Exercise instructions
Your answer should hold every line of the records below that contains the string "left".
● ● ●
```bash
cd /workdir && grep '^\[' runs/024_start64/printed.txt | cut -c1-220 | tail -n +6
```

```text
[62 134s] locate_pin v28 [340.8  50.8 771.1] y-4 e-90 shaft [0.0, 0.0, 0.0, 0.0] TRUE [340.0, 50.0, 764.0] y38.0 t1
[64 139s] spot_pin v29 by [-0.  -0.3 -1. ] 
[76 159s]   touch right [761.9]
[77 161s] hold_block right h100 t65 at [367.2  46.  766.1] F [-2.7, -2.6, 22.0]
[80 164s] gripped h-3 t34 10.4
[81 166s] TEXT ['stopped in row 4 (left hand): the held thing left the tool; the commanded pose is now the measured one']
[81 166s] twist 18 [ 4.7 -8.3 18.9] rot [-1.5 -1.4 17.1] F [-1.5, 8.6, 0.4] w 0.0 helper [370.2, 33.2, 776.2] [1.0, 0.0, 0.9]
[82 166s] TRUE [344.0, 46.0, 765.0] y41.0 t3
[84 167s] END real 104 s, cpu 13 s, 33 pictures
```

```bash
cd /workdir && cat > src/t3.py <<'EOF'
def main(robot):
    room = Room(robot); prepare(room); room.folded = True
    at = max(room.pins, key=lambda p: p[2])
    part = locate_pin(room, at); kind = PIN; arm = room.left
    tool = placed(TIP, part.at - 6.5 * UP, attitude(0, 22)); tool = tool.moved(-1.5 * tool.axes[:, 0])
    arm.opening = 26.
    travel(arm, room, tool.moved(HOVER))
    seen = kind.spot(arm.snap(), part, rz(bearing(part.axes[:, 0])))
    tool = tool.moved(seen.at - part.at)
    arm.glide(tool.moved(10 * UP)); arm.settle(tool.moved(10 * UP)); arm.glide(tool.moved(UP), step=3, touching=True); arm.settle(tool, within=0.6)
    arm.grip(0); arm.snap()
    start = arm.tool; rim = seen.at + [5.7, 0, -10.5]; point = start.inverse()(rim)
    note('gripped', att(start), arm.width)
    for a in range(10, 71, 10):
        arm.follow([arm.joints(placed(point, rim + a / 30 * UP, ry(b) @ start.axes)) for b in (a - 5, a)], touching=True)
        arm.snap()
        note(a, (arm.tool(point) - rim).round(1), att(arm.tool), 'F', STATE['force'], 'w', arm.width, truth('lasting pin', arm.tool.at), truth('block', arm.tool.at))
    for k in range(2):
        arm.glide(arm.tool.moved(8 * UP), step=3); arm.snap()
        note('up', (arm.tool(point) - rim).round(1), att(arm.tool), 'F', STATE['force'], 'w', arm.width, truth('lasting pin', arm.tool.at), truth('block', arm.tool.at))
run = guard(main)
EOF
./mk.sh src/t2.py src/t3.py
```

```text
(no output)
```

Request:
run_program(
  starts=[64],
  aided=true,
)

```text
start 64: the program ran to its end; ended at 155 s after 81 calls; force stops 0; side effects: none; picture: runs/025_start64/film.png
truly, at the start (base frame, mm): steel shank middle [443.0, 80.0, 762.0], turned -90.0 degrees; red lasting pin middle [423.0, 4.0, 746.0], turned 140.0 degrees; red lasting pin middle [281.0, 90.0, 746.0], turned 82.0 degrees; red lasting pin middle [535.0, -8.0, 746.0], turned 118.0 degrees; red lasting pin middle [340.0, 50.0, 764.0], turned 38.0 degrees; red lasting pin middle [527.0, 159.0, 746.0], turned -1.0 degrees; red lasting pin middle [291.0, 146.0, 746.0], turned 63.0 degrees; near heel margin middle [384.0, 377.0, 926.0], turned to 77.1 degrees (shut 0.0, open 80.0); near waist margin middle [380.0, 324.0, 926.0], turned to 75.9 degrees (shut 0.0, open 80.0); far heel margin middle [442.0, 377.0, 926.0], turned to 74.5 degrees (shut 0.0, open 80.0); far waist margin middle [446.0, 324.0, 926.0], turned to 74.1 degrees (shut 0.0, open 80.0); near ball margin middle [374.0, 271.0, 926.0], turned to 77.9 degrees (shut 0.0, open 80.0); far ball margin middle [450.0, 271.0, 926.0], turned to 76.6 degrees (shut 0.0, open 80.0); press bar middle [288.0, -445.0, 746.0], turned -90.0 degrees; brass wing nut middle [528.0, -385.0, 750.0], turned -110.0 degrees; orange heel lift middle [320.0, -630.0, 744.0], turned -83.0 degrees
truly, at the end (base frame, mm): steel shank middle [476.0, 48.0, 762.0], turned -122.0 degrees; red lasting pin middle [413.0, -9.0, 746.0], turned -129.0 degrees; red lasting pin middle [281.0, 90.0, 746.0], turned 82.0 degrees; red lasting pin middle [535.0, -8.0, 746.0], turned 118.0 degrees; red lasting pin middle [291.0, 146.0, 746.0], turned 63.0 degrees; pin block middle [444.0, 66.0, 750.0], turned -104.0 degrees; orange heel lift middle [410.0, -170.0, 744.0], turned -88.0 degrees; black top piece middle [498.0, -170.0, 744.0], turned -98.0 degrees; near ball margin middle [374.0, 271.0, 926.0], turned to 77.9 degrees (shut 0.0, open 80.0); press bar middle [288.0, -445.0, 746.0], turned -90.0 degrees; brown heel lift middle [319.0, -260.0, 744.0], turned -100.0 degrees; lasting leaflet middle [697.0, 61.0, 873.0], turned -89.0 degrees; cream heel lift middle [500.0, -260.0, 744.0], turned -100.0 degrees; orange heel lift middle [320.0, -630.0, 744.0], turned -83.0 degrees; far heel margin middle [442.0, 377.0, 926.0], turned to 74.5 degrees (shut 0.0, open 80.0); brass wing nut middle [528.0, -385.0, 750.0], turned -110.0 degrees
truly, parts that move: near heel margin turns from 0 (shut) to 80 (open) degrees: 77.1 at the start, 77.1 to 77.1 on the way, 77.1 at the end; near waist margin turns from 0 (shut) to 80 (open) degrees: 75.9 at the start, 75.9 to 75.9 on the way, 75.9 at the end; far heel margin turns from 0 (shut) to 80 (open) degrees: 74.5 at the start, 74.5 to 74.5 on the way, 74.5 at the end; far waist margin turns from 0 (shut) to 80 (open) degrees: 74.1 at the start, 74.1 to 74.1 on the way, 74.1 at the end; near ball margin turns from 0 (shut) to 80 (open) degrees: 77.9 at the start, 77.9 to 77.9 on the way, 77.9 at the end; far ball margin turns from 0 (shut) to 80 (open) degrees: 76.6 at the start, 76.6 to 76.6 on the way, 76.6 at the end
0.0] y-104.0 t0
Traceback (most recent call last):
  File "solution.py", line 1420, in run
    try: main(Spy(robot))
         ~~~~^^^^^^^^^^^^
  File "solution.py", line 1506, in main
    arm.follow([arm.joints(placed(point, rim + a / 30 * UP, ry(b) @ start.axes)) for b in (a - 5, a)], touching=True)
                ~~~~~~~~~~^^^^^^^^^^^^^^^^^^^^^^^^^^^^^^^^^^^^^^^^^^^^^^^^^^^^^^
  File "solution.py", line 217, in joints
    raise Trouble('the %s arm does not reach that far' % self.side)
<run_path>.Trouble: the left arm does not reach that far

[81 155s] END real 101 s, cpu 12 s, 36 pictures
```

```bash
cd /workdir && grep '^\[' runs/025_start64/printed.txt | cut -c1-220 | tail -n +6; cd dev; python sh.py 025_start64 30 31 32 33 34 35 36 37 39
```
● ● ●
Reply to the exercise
[81 166s] TEXT ['stopped in row 4 (left hand): the held thing left the tool; the commanded pose is now the measured one']
    part = locate_pin(room, at); kind = PIN; arm = room.left
<run_path>.Trouble: the left arm does not reach that far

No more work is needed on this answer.